The second is the position of stamp duty on conditional sale and reconveyance arrangements — whether the reconveyance attracts a separate round of duty or is read into the original conveyance. The state-by-state position is in some flux.

The third is the treatment of family arrangements in the post-2005 Hindu coparcenary regime. A family arrangement that records the pre-existing entitlements of family members is not a conveyance and attracts only the nominal duty under Article 45; one that effects a transfer of an interest from one member to another is a conveyance and attracts duty under Article 23. The distinction is fact-sensitive and continues to throw up litigation in the wake of the 2005 amendment to the Hindu Succession Act, 1956 and the Supreme Court's settlement of the retrospective position in Vineeta Sharma v Rakesh Sharma, (2020) 9 SCC 1.

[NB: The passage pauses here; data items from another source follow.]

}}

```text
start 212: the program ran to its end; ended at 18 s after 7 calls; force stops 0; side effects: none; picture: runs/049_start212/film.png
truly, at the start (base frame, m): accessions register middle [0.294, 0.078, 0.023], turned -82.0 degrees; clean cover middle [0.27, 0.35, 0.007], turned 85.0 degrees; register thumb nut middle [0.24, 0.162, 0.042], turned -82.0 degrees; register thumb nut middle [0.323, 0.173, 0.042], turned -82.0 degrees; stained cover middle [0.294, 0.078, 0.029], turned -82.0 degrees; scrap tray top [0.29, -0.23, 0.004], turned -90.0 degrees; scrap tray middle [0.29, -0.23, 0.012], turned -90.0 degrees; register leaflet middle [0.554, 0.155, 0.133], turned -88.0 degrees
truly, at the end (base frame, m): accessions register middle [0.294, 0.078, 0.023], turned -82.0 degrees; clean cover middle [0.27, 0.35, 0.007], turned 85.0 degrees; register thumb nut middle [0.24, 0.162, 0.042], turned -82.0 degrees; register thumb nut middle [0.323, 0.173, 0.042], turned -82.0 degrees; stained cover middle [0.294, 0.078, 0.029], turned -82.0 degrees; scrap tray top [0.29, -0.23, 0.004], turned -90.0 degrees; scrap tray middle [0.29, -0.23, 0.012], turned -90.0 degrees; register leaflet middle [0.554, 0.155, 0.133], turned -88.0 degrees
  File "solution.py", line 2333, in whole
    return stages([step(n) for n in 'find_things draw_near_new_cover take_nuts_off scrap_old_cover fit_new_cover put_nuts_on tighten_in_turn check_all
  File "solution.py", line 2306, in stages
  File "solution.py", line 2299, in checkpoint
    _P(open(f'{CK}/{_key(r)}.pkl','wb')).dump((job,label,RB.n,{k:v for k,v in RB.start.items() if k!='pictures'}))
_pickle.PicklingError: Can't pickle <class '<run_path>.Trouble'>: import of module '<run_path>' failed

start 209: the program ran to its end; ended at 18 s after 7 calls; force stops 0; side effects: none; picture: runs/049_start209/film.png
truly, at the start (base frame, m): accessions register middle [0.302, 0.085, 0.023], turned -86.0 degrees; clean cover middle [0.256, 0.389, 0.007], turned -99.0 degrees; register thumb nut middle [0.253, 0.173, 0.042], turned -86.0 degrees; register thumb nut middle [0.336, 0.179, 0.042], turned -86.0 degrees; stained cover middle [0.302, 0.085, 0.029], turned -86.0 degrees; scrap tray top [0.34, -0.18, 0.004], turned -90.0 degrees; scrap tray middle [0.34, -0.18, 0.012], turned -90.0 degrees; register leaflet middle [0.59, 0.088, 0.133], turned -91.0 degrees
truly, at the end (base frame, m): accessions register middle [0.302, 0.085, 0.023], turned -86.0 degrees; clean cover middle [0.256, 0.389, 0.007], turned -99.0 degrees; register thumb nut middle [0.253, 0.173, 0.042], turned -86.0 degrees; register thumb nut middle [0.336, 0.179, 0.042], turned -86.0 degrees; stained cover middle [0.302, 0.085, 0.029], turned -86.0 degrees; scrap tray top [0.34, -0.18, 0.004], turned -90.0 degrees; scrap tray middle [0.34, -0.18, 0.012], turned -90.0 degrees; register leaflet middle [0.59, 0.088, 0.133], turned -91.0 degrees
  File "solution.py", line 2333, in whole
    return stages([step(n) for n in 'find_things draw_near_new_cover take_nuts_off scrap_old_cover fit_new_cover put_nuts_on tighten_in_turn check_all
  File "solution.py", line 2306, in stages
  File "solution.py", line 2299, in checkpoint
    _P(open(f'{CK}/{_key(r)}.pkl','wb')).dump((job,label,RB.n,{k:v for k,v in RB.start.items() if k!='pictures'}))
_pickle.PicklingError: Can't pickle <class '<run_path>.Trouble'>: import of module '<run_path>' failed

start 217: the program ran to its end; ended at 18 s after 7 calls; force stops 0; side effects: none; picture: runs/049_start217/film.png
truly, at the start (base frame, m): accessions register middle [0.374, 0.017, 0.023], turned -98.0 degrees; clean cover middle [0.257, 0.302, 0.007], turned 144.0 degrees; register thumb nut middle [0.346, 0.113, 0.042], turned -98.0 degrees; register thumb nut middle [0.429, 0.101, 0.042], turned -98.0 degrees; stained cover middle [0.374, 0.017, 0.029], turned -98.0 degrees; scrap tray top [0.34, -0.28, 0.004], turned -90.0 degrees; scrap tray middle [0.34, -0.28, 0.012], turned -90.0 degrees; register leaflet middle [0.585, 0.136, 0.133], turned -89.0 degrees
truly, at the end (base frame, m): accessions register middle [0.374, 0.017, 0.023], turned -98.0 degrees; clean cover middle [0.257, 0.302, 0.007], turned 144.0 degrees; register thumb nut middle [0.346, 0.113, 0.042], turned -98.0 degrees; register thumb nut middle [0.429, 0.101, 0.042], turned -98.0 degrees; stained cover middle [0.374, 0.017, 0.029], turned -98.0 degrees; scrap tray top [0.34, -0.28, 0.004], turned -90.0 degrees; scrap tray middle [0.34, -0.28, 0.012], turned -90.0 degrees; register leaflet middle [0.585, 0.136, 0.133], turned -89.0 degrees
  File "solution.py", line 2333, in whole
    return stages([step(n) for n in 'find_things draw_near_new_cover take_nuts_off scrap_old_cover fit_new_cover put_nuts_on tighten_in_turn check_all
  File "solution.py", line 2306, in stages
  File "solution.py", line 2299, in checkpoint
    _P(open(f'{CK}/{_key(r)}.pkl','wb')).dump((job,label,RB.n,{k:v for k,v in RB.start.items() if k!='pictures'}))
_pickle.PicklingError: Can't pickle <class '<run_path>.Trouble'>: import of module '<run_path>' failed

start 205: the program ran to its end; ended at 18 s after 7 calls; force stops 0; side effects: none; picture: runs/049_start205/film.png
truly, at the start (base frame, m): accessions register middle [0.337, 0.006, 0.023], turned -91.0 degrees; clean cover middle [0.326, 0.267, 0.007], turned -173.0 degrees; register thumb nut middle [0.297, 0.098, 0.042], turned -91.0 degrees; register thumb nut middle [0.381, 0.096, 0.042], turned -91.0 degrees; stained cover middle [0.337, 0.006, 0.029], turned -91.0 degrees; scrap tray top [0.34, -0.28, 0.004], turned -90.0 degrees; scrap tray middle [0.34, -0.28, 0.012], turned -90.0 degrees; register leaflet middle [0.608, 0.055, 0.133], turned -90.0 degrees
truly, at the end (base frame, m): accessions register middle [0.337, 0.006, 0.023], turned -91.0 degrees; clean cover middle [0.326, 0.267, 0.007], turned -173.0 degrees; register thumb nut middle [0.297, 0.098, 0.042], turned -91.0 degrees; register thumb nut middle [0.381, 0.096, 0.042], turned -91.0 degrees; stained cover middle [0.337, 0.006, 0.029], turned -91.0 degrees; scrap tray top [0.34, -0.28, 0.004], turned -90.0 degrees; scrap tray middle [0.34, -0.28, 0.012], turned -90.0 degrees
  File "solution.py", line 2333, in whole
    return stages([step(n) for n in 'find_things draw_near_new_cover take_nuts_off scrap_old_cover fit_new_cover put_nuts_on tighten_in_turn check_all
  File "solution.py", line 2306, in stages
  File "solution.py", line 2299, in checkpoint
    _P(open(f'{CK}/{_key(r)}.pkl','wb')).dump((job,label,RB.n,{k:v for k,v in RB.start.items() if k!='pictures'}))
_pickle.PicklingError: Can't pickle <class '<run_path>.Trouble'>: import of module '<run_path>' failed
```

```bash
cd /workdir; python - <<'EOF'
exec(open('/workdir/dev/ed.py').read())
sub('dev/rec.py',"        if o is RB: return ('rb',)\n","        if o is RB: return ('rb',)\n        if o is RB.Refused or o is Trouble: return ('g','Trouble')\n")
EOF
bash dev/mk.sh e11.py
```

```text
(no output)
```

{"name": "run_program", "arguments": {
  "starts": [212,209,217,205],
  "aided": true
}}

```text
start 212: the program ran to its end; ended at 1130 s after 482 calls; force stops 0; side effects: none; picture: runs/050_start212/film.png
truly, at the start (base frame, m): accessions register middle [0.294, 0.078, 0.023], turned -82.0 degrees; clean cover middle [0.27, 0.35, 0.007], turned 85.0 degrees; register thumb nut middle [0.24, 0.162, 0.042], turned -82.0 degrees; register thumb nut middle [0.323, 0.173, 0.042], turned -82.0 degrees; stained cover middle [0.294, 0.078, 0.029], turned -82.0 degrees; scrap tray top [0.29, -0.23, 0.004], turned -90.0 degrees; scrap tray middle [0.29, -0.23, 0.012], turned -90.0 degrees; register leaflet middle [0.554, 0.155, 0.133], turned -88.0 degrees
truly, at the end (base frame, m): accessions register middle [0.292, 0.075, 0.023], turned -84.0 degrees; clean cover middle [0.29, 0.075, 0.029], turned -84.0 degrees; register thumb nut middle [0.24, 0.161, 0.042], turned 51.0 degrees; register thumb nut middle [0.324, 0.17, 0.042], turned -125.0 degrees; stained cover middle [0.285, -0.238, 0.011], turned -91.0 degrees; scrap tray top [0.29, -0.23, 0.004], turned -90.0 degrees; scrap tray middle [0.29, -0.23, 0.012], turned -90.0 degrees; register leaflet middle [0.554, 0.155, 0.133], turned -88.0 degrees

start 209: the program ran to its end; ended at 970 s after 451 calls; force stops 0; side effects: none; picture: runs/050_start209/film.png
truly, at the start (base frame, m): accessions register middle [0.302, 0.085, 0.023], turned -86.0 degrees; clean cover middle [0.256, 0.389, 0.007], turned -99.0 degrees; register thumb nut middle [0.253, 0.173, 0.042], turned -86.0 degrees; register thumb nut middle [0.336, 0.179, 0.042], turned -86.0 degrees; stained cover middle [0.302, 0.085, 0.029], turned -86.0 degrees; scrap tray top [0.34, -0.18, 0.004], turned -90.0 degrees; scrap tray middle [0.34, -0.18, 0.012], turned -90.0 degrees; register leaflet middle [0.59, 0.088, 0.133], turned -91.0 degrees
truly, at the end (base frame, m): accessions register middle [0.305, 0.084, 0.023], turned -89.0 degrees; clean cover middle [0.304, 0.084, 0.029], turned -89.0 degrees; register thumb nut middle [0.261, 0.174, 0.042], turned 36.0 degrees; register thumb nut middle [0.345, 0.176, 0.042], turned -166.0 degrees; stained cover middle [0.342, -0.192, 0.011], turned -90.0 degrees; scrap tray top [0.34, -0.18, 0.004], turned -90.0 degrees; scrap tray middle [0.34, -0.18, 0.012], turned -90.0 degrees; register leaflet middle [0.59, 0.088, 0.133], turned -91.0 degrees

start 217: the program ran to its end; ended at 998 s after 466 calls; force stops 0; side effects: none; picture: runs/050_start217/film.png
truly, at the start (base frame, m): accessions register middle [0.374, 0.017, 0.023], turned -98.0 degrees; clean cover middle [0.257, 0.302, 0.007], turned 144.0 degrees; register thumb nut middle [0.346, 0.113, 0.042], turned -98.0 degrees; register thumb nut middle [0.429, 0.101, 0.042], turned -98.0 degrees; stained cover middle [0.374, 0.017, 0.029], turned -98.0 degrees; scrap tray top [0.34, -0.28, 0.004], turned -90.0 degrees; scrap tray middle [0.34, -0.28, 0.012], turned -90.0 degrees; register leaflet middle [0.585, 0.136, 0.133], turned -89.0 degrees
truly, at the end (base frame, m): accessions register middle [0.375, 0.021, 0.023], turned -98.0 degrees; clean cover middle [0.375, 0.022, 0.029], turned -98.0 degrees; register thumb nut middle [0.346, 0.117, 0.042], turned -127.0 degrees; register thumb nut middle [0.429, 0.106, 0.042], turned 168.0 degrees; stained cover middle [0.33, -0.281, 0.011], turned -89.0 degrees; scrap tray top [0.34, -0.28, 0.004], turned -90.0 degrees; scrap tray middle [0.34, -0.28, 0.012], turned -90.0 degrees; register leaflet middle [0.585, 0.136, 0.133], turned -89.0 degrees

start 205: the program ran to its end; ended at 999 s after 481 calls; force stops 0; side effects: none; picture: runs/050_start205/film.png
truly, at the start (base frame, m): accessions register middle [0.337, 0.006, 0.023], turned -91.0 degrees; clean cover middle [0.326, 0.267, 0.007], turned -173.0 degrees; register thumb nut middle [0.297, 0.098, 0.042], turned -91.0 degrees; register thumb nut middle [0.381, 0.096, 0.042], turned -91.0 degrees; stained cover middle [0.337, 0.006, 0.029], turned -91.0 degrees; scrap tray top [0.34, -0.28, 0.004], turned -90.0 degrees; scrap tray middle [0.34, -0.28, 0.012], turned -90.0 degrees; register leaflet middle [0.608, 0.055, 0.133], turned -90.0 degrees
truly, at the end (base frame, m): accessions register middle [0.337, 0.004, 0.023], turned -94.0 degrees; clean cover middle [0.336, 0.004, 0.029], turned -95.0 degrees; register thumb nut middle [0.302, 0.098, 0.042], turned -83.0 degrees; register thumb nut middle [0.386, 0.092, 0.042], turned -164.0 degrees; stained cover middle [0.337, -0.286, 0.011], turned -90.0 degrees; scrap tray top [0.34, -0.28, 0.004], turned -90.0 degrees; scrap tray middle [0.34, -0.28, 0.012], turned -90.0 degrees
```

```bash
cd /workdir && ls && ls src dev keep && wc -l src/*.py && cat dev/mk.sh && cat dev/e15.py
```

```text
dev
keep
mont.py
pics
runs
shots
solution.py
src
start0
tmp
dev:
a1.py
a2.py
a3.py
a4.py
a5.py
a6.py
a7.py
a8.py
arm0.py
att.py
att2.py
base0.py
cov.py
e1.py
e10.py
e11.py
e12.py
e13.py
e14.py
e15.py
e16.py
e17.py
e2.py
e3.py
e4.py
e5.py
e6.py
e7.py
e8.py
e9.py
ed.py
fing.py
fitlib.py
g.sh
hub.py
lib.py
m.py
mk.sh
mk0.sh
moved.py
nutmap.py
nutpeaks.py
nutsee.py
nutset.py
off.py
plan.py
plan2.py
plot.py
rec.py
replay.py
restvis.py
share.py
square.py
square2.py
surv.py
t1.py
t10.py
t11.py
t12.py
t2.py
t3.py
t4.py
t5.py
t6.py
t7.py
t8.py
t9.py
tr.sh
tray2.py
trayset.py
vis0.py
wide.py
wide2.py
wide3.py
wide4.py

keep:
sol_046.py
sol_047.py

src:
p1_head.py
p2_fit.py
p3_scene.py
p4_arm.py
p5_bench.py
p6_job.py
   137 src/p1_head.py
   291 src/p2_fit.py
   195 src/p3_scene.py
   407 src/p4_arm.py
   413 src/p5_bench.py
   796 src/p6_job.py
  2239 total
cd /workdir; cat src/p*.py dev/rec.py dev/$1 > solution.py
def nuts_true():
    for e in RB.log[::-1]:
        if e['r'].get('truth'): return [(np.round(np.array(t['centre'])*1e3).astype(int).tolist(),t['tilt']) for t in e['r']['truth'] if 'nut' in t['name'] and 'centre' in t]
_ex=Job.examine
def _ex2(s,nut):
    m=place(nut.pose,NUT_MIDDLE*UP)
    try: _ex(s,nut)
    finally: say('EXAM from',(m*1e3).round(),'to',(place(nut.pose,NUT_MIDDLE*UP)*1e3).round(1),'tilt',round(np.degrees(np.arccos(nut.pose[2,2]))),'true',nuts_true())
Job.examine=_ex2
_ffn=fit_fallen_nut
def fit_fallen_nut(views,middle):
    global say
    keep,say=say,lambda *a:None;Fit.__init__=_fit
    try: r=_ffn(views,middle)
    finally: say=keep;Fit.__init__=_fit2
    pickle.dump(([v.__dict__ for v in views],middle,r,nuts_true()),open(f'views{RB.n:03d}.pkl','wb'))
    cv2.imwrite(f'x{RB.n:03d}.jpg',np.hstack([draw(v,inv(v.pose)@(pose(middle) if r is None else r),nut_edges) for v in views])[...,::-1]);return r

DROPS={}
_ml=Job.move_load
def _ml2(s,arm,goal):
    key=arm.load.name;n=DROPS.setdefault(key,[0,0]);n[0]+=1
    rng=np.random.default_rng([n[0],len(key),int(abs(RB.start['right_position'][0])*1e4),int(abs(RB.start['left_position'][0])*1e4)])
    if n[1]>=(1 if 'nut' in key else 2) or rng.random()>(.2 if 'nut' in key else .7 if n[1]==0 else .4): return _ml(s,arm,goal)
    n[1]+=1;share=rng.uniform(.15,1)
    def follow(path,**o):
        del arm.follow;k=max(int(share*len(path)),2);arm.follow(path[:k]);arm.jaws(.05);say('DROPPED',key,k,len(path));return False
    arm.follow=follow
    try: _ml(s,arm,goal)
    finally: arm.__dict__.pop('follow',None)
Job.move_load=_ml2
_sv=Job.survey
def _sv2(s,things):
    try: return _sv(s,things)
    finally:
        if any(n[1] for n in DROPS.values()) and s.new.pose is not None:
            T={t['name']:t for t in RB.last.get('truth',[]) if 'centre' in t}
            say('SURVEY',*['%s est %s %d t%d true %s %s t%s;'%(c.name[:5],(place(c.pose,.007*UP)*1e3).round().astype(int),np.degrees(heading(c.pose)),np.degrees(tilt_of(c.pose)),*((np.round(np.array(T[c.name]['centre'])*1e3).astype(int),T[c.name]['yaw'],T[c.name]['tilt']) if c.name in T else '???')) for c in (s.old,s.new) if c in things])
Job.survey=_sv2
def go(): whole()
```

Stamp duty and registration are the two duties that ride on every conveyance of immovable property in India. They are operationally bundled and substantively separate. A buyer who pays the right duty on the right valuation, presents the deed in the right sub-district within the four-month window, and ensures that the deed is endorsed under Section 60 of the Registration Act, 1908 takes the property with marketable title and the protection of the constructive-notice rule against subsequent purchasers. A buyer who cuts corners on either limb imports a risk that the system is designed to surface only on the next sale — when the title is no longer easily defensible.